Священник жил неподалеку от дома, возле которого убили папу. Мы прошли мимо, стараясь не глядеть на крыльцо, куда папа всползал, истекая кровью, и на окно чужой комнаты, где он умер. Но, может быть, он не пропал навек в той глубокой мерзлой яме, может, все-таки есть какой-то другой, неземной мир, где умершие встречаются, и сегодня я об этом узнаю?..

До нашего прихода священник, вероятно, лежал на койке, поверх смятого одеяла валялась раскрытая книга. Комната была узка, как щель, на бревенчатых стенах — ничего, только в углу — икона с потухшей лампадой. Священник усадил нас на табурет и стул, сам присел на койку.
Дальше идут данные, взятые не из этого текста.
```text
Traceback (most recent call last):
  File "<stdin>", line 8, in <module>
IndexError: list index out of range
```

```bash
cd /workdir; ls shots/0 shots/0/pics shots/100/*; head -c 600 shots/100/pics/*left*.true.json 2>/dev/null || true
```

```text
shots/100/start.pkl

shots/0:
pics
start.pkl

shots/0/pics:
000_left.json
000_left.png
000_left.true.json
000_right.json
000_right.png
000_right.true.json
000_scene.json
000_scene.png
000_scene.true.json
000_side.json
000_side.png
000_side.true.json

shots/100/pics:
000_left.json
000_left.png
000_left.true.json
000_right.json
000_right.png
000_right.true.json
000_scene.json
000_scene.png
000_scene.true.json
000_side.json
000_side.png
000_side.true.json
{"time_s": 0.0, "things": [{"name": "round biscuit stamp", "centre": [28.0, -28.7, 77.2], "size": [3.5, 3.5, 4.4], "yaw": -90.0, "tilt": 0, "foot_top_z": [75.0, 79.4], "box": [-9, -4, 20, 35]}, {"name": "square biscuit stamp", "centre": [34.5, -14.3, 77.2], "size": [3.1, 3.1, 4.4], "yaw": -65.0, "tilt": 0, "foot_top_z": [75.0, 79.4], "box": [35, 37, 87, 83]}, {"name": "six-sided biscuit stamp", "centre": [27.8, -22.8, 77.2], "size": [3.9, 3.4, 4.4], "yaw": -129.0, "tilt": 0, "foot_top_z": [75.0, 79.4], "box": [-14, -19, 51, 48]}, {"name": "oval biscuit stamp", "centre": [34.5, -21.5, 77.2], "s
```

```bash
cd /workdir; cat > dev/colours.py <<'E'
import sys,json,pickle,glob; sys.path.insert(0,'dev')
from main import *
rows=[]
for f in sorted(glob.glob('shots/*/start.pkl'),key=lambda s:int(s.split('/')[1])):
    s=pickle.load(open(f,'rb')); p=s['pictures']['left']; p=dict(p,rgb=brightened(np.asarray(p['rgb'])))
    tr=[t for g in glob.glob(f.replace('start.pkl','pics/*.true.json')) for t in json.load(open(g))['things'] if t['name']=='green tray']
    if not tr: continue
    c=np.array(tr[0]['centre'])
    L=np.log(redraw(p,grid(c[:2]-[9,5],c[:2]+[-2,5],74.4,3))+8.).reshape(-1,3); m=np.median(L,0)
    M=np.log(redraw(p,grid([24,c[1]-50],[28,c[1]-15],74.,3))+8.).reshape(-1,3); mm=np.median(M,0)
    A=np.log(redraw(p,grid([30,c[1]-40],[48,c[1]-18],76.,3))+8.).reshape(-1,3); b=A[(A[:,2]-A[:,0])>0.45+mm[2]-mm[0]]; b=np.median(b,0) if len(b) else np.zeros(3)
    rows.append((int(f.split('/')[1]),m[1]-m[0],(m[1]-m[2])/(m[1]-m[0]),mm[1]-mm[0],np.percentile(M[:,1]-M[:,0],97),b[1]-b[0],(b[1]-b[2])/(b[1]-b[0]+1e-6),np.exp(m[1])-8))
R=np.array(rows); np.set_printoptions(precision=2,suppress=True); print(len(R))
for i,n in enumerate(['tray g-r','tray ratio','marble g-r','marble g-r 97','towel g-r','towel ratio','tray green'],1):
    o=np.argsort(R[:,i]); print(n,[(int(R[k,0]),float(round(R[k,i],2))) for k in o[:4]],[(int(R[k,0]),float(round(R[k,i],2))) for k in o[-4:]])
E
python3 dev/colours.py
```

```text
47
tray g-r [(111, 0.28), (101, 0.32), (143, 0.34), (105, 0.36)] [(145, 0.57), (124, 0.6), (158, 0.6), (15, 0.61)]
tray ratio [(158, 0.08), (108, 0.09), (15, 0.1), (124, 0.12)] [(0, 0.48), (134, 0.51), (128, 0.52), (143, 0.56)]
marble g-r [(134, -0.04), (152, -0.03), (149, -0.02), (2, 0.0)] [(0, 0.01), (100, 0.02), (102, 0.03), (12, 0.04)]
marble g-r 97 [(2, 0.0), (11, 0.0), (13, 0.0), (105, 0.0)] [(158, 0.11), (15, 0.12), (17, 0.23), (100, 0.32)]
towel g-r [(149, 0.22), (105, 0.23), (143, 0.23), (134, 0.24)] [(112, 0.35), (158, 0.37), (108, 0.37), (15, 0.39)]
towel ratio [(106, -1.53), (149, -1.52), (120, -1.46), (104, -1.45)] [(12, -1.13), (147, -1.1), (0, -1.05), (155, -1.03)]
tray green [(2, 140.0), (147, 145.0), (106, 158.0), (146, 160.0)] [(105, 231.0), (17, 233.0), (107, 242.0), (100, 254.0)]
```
В церкви он казался громадным и даже страшным, а теперь я увидела толстого, расплывшегося квашней, неопрятного дядьку — рыжеватые с проседью волосы взлохмачены, глаза добрые и подпухшие, на ветхой рясе лоснятся пятна, из-под рясы торчат растоптанные валенки. Самый обычный домашний старик, к тому же, как видно, ложится на постель в валенках. Может ли быть, что именно он знает что-то  с а м о е  г л а в н о е?

— Книги эти — скучные и непонятные, — выслушав Гулю, с улыбкой сказал он, — вижу, вы стали ходить в церковь, большего от вас и не требуется. А почитать… — он вытащил из тумбочки две потрепанные книжки без обложек, — вот это увлекательно! Возьмите, только меня не выдавайте… чтение-то не божественное!

Дома мы обнаружили, что он дал нам похождения сыщика Ната Пинкертона. Пинкертона мы прочитали, а с религией все кончилось — без терзаний, враз.

Жили мы уже в бараке, занимали там две комнаты с маленькой кухней. В кухне мы прожили среди всего нашего скарба месяца два, пока уцелевшие от арестов аскольдовские матросы обшивали стены досками, засыпали за доски шлак, складывали добротные печи. Не знаю, как расплачивалась с ними мама, денег у нее было в обрез, но к вечеру мы варили суп погуще, с мясными консервами, матросы каждый раз отказывались, потом усаживались вокруг стола впритык друг к другу, а мы с ногами забирались на кровать — больше некуда было. Слово за слово — начинались разговоры да воспоминания, чаще всего о жизни дома, до службы. В этой их жизни все было незнакомо мне, а потому интересно, — город ли, деревня ли, что я знала? Еще интересней было смотреть, как споро и весело матросы обстругивают доски, как ладно подгоняют их одна к другой, обшивая дом, но всего лучше было, если они разрешали помогать. Из банки с гвоздями нужно было отобрать гвоздь с гладким, не расплющенным острием и быстро вложить его между двумя протянутыми пальцами шляпкой кверху, острием вниз, пальцы тут же приставляют острие к доске, молоток звонко ударяет, гвоздь с двух ударов вонзается по шляпку в упругую древесную плоть, а пальцы уже протягиваются за новым гвоздем — не зевай!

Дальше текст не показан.